5. Motivating Correction
Building on previous research on exposure to misinformation, Georgetown Associate Professor Leticia Bode will study which users engage in public correction of others on social media, why most users do not currently correct others and how to motivate more people to provide accurate and effective corrections when confronted by misleading posts.
6. Redesigning the Governance Stack: New Institutional Approaches to Information Economy Harms
Georgetown Law Professor Paul Ohm , Julie Cohen , Mark Claster Mamolen Professor of Law & Technology and co-director of the Institute for Technology Law and Policy, and Associate Professor Meg Leta Jones will lay the groundwork for a complete rethinking of the institutions and legal tools used to govern technology and technology companies. Their research will focus on the uses and misuses of technology, its effects on individuals and society, and how new technologies born in the information age have outstripped existing regulatory frameworks.
7. Scaling Secure Multiparty Computation for Privacy-Preserving Machine Learning
Associate Professor Muthuramakrishnan Venkitasubramaniam will endeavor to design a public, open-source cryptographic tool that a variety of researchers — from medicine to the social sciences — can use to analyze data containing personally identifiable information without risk of compromising individual identity.
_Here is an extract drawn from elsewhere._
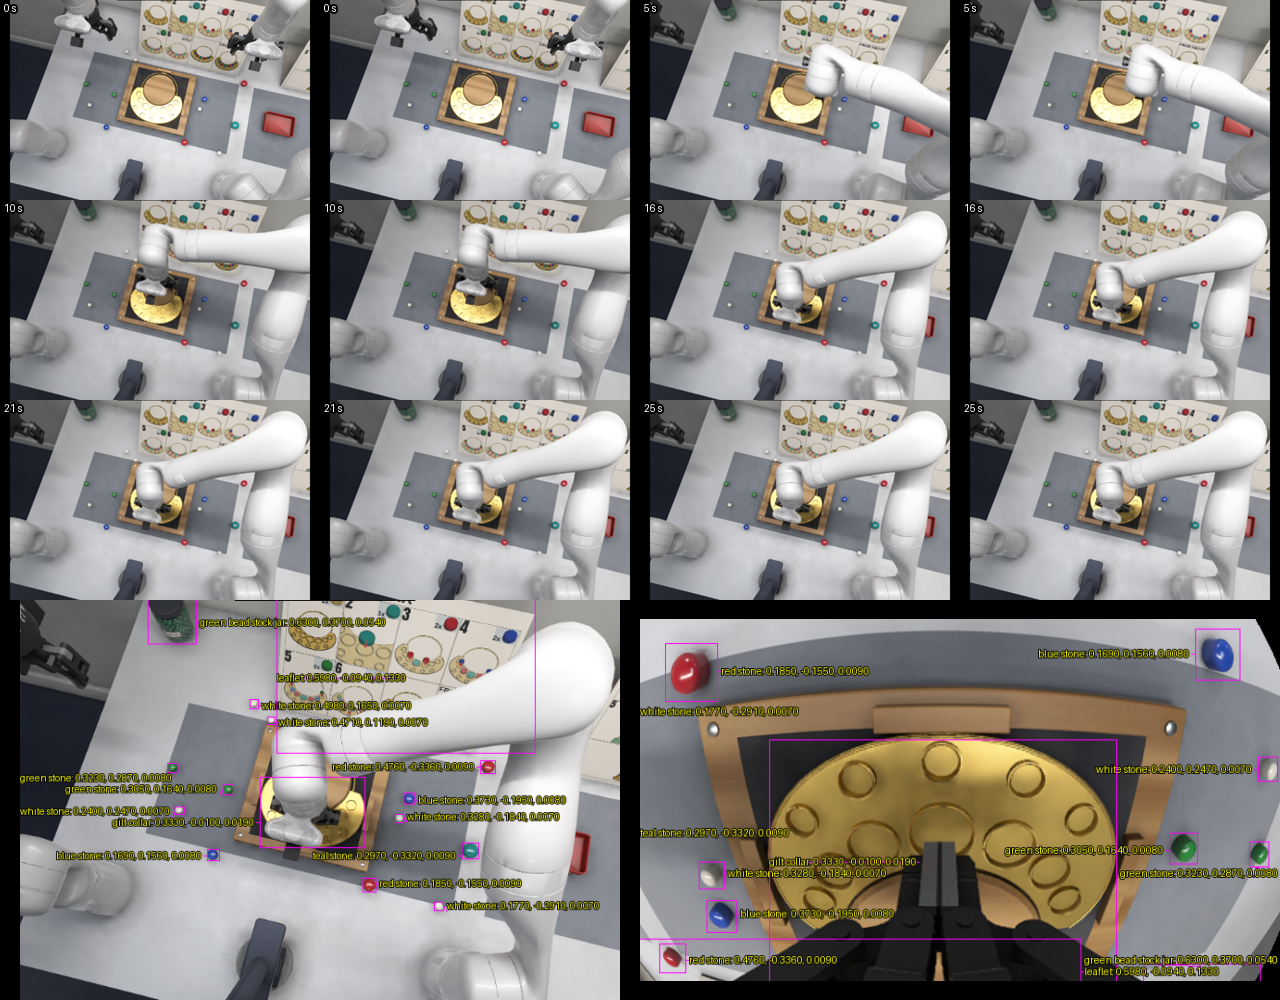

8. Tech Foundations for Policymakers
The Tech Foundations for Policymakers team, led by April Falcon Doss , executive director of Georgetown’s Institute for Technology Law and Policy, will continue to expand its efforts to bring research evidence, interdisciplinary perspectives and new thinking to the elected and appointed officials responsible for writing laws, regulations and policies to govern every-day technology.
9. Using Big Data to Predict Migration in the Era of Misinformation
Lisa Singh , professor of computer science and research professor in the Massive Data Institute at Georgetown’s McCourt School, will lead a collaborative study between social scientists and computer scientists to pioneer new uses of public, open-source data collected from social media and local news to predict likely migrant flows to specific countries with sufficient warning for humanitarian agencies to act. This team will also be studying how misinformation travels and why it has more influence in some locations than in others.